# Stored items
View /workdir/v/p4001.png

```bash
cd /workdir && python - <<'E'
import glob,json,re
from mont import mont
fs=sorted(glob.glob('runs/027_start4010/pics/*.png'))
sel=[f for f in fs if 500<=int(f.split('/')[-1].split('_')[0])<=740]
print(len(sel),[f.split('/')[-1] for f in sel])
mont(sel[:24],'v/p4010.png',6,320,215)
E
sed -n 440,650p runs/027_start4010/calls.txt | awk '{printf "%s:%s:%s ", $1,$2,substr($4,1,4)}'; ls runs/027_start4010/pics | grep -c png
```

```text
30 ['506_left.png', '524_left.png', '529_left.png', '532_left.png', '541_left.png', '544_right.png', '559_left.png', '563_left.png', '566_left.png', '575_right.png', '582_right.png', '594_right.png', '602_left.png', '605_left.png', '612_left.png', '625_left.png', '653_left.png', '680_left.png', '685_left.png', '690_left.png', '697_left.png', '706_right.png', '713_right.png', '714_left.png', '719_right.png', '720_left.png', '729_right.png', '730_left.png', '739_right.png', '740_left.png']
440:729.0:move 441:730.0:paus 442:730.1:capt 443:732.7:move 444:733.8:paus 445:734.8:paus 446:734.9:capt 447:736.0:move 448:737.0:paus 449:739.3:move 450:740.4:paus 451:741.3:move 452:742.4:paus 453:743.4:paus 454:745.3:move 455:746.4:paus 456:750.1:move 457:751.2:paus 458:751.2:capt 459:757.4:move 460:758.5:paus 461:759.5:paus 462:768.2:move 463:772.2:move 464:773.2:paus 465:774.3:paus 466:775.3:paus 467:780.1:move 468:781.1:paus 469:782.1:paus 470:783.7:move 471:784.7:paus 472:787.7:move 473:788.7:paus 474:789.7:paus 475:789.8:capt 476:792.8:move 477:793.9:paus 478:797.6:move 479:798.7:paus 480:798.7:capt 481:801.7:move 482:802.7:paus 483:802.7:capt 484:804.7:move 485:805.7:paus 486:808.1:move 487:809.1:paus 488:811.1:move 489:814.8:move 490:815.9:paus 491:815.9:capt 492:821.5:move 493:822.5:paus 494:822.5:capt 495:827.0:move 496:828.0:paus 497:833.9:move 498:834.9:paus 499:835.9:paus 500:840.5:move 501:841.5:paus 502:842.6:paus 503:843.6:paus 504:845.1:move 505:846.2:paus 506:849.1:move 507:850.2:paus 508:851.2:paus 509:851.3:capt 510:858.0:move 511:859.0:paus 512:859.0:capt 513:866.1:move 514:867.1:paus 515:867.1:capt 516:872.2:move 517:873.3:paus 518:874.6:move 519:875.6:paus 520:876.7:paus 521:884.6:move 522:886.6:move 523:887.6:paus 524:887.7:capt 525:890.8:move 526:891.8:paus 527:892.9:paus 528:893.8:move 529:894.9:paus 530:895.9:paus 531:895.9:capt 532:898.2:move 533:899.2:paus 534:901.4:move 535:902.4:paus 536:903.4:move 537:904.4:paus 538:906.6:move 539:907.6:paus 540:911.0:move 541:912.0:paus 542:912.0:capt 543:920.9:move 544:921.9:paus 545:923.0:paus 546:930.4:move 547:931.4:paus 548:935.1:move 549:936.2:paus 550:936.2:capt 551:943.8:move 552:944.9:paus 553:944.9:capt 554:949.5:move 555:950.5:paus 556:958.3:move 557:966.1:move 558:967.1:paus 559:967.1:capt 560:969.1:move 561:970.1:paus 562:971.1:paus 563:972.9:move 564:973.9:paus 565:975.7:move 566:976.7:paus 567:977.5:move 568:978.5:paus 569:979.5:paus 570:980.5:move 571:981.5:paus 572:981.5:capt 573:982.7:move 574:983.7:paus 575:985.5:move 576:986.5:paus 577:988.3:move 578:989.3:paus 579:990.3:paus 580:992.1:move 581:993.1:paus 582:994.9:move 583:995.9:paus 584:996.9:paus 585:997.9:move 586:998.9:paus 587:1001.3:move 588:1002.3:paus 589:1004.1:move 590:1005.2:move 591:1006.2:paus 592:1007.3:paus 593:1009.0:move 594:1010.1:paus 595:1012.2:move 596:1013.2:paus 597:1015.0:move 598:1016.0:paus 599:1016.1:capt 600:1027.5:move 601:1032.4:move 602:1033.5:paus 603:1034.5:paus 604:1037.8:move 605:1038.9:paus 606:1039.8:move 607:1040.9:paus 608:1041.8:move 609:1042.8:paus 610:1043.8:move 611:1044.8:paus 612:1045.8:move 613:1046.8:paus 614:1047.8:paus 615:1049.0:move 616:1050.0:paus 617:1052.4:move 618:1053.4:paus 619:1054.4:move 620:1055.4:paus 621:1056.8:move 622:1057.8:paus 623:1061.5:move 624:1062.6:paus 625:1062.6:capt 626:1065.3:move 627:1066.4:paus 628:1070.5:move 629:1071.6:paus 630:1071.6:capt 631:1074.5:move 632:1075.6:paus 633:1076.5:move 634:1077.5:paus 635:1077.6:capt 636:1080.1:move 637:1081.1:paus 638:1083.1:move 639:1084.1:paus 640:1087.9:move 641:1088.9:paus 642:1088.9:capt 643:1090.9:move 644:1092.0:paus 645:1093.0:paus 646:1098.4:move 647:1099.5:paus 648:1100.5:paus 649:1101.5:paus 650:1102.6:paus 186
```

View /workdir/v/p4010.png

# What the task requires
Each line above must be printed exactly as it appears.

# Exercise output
View /workdir/v/p4001.png

```bash
cd /workdir && python - <<'E'
import glob,json,re
from mont import mont
fs=sorted(glob.glob('runs/027_start4010/pics/*.png'))
sel=[f for f in fs if 500<=int(f.split('/')[-1].split('_')[0])<=740]
print(len(sel),[f.split('/')[-1] for f in sel])
mont(sel[:24],'v/p4010.png',6,320,215)
E
sed -n 440,650p runs/027_start4010/calls.txt | awk '{printf "%s:%s:%s ", $1,$2,substr($4,1,4)}'; ls runs/027_start4010/pics | grep -c png
```

```text
30 ['506_left.png', '524_left.png', '529_left.png', '532_left.png', '541_left.png', '544_right.png', '559_left.png', '563_left.png', '566_left.png', '575_right.png', '582_right.png', '594_right.png', '602_left.png', '605_left.png', '612_left.png', '625_left.png', '653_left.png', '680_left.png', '685_left.png', '690_left.png', '697_left.png', '706_right.png', '713_right.png', '714_left.png', '719_right.png', '720_left.png', '729_right.png', '730_left.png', '739_right.png', '740_left.png']
440:729.0:move 441:730.0:paus 442:730.1:capt 443:732.7:move 444:733.8:paus 445:734.8:paus 446:734.9:capt 447:736.0:move 448:737.0:paus 449:739.3:move 450:740.4:paus 451:741.3:move 452:742.4:paus 453:743.4:paus 454:745.3:move 455:746.4:paus 456:750.1:move 457:751.2:paus 458:751.2:capt 459:757.4:move 460:758.5:paus 461:759.5:paus 462:768.2:move 463:772.2:move 464:773.2:paus 465:774.3:paus 466:775.3:paus 467:780.1:move 468:781.1:paus 469:782.1:paus 470:783.7:move 471:784.7:paus 472:787.7:move 473:788.7:paus 474:789.7:paus 475:789.8:capt 476:792.8:move 477:793.9:paus 478:797.6:move 479:798.7:paus 480:798.7:capt 481:801.7:move 482:802.7:paus 483:802.7:capt 484:804.7:move 485:805.7:paus 486:808.1:move 487:809.1:paus 488:811.1:move 489:814.8:move 490:815.9:paus 491:815.9:capt 492:821.5:move 493:822.5:paus 494:822.5:capt 495:827.0:move 496:828.0:paus 497:833.9:move 498:834.9:paus 499:835.9:paus 500:840.5:move 501:841.5:paus 502:842.6:paus 503:843.6:paus 504:845.1:move 505:846.2:paus 506:849.1:move 507:850.2:paus 508:851.2:paus 509:851.3:capt 510:858.0:move 511:859.0:paus 512:859.0:capt 513:866.1:move 514:867.1:paus 515:867.1:capt 516:872.2:move 517:873.3:paus 518:874.6:move 519:875.6:paus 520:876.7:paus 521:884.6:move 522:886.6:move 523:887.6:paus 524:887.7:capt 525:890.8:move 526:891.8:paus 527:892.9:paus 528:893.8:move 529:894.9:paus 530:895.9:paus 531:895.9:capt 532:898.2:move 533:899.2:paus 534:901.4:move 535:902.4:paus 536:903.4:move 537:904.4:paus 538:906.6:move 539:907.6:paus 540:911.0:move 541:912.0:paus 542:912.0:capt 543:920.9:move 544:921.9:paus 545:923.0:paus 546:930.4:move 547:931.4:paus 548:935.1:move 549:936.2:paus 550:936.2:capt 551:943.8:move 552:944.9:paus 553:944.9:capt 554:949.5:move 555:950.5:paus 556:958.3:move 557:966.1:move 558:967.1:paus 559:967.1:capt 560:969.1:move 561:970.1:paus 562:971.1:paus 563:972.9:move 564:973.9:paus 565:975.7:move 566:976.7:paus 567:977.5:move 568:978.5:paus 569:979.5:paus 570:980.5:move 571:981.5:paus 572:981.5:capt 573:982.7:move 574:983.7:paus 575:985.5:move 576:986.5:paus 577:988.3:move 578:989.3:paus 579:990.3:paus 580:992.1:move 581:993.1:paus 582:994.9:move 583:995.9:paus 584:996.9:paus 585:997.9:move 586:998.9:paus 587:1001.3:move 588:1002.3:paus 589:1004.1:move 590:1005.2:move 591:1006.2:paus 592:1007.3:paus 593:1009.0:move 594:1010.1:paus 595:1012.2:move 596:1013.2:paus 597:1015.0:move 598:1016.0:paus 599:1016.1:capt 600:1027.5:move 601:1032.4:move 602:1033.5:paus 603:1034.5:paus 604:1037.8:move 605:1038.9:paus 606:1039.8:move 607:1040.9:paus 608:1041.8:move 609:1042.8:paus 610:1043.8:move 611:1044.8:paus 612:1045.8:move 613:1046.8:paus 614:1047.8:paus 615:1049.0:move 616:1050.0:paus 617:1052.4:move 618:1053.4:paus 619:1054.4:move 620:1055.4:paus 621:1056.8:move 622:1057.8:paus 623:1061.5:move 624:1062.6:paus 625:1062.6:capt 626:1065.3:move 627:1066.4:paus 628:1070.5:move 629:1071.6:paus 630:1071.6:capt 631:1074.5:move 632:1075.6:paus 633:1076.5:move 634:1077.5:paus 635:1077.6:capt 636:1080.1:move 637:1081.1:paus 638:1083.1:move 639:1084.1:paus 640:1087.9:move 641:1088.9:paus 642:1088.9:capt 643:1090.9:move 644:1092.0:paus 645:1093.0:paus 646:1098.4:move 647:1099.5:paus 648:1100.5:paus 649:1101.5:paus 650:1102.6:paus 186
```

View /workdir/v/p4010.png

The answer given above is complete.